Nervi’s drawings for the Bus Terminal are breathtaking. By the summer of 1959 all major decisions had been taken. By May 1960 the reinforcement details were defined and by July of the same year the labor schedule was established. The drawings are numbered and it is therefore relatively easy to trace back all design developments.

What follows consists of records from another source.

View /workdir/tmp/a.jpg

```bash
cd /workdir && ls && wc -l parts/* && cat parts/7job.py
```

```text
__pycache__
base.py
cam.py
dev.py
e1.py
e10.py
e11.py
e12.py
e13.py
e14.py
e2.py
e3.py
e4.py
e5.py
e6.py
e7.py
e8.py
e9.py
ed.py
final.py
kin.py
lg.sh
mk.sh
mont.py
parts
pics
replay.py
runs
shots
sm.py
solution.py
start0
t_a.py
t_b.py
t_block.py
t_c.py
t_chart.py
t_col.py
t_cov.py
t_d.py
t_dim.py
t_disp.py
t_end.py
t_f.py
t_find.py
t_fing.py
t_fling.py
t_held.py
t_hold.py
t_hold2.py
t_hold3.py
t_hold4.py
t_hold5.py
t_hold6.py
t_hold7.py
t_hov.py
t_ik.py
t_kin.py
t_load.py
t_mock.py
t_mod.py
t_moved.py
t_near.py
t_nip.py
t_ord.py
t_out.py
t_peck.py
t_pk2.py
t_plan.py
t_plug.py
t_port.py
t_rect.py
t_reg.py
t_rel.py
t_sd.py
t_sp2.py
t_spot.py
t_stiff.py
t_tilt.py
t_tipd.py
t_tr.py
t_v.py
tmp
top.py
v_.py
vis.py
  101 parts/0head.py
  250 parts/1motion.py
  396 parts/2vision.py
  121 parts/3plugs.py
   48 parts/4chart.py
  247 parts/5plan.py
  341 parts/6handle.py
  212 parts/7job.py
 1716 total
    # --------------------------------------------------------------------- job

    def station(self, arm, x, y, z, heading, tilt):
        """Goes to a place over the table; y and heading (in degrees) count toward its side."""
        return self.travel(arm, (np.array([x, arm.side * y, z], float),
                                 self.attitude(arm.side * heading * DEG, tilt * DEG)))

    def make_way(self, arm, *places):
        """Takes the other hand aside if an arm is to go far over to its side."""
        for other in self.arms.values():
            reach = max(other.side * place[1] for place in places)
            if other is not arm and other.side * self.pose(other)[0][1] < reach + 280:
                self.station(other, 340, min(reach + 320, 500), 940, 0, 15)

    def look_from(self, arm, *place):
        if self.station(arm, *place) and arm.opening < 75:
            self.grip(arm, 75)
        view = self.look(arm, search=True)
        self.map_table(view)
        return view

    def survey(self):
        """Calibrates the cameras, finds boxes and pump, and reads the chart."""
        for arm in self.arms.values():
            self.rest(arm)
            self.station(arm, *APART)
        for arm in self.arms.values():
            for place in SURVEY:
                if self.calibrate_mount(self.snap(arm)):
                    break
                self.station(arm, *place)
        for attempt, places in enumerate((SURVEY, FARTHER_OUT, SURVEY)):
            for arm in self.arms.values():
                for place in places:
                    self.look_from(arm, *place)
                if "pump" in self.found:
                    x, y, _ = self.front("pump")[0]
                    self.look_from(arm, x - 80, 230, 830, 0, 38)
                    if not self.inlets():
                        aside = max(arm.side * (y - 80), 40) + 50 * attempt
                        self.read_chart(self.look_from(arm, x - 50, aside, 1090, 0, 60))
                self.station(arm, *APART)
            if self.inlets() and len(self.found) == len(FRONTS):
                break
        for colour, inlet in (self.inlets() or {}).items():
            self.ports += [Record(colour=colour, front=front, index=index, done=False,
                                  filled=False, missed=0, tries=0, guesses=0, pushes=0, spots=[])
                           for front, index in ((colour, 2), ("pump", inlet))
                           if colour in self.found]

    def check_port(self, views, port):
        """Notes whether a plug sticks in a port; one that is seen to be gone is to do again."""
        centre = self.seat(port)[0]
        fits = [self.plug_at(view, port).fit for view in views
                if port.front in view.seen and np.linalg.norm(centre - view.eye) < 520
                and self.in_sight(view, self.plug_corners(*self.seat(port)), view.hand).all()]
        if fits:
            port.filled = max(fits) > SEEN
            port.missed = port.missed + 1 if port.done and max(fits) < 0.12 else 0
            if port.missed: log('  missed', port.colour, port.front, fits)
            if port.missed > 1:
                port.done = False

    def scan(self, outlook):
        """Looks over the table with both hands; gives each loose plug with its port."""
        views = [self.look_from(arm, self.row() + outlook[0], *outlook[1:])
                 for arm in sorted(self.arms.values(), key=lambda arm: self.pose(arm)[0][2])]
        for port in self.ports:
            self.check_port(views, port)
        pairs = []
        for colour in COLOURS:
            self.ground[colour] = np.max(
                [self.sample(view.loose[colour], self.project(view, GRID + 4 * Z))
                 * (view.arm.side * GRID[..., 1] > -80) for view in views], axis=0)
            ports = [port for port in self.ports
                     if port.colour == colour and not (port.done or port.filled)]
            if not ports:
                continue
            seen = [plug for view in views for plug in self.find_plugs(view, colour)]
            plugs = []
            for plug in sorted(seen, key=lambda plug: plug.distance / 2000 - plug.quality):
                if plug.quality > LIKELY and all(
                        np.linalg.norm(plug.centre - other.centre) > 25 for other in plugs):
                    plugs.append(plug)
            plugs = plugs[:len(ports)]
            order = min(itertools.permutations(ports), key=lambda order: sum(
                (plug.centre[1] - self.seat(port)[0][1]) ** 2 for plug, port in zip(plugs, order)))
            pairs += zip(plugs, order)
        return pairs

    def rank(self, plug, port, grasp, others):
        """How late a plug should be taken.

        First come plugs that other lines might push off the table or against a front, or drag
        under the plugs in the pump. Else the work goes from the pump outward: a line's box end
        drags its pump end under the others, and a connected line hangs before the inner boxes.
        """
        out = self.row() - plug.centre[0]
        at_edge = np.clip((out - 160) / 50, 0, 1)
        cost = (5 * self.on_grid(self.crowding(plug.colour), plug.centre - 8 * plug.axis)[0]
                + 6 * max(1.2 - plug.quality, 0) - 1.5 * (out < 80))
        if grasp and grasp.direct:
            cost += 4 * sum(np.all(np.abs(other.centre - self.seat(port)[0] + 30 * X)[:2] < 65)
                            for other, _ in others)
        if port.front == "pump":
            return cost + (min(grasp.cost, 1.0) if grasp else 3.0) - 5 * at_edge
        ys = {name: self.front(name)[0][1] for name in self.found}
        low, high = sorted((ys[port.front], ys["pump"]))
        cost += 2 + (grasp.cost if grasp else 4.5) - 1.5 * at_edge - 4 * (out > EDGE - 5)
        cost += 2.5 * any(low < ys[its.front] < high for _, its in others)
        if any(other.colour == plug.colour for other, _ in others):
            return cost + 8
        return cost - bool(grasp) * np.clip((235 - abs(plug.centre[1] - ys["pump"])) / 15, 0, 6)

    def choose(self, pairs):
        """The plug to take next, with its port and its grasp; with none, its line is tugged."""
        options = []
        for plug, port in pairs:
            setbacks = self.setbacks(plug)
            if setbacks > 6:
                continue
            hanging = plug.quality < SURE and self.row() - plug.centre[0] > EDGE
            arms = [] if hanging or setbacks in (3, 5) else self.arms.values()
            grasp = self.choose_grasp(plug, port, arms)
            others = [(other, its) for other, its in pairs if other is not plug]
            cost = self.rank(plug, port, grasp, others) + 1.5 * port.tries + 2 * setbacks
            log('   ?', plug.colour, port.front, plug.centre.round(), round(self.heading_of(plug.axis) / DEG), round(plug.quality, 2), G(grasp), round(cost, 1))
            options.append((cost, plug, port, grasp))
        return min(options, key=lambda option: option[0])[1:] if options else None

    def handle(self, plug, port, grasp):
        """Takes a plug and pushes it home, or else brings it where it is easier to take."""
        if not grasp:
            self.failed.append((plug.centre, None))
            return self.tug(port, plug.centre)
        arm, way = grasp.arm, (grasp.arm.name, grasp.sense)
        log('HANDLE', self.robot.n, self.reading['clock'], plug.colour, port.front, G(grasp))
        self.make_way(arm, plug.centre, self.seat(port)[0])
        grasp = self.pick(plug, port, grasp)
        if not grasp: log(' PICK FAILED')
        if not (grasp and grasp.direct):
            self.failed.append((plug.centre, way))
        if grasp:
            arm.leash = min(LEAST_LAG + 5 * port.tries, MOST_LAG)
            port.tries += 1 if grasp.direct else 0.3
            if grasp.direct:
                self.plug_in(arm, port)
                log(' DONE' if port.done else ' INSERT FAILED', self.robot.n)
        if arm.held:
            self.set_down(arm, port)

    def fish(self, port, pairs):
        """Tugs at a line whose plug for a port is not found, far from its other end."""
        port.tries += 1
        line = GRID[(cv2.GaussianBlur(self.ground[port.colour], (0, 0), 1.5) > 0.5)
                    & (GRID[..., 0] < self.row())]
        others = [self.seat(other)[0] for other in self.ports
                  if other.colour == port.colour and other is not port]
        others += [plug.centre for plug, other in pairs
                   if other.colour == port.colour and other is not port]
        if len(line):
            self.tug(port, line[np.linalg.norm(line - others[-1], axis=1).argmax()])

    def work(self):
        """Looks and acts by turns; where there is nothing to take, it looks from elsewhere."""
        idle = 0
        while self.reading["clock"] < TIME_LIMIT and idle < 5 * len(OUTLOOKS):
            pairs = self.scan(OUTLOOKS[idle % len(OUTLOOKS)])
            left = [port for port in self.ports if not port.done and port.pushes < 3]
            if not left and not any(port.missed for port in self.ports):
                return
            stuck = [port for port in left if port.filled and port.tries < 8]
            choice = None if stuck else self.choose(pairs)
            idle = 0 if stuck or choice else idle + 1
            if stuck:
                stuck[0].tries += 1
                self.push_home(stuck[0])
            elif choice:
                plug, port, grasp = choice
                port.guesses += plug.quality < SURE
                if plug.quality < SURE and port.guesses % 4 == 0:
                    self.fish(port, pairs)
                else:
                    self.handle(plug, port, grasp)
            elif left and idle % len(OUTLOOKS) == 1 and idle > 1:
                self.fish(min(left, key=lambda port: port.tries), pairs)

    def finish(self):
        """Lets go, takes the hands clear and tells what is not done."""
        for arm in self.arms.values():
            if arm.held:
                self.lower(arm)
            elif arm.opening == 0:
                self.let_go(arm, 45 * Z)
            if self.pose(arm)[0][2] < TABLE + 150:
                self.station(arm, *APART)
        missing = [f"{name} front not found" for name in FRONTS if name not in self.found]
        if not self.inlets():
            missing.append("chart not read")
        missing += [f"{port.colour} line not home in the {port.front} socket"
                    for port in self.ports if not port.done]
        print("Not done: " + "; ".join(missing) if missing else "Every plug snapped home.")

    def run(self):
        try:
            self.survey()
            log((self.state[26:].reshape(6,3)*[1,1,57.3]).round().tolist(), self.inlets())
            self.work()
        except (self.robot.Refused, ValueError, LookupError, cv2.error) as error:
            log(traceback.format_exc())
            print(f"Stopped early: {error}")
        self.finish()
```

Pier Luigi Nervi, Perspective of the Bus Passenger Facility, CSAC, Coll. 155/6, Inv. PRA662

Nervi worked out multiple solutions for the elevations as well as for the precast roof panels. Today we read the isometric views of the reinforced roof panels, the rib beams, the truss girders, the center-line columns and the detailed forked column supporting the spine beams at Fort Washington Av. as witnesses of a job that was carried out almost entirely by hand. The computer of the Department of Mathematics of the University of Roma was used only when it was time to calculate the complex equations of the roof’s static system.
Everything else was worked out on paper. All details – reinforcement details, drainage details, framework details, and force diagrams – came together in a building that achieved a perfect score. It quickly gained great media coverage.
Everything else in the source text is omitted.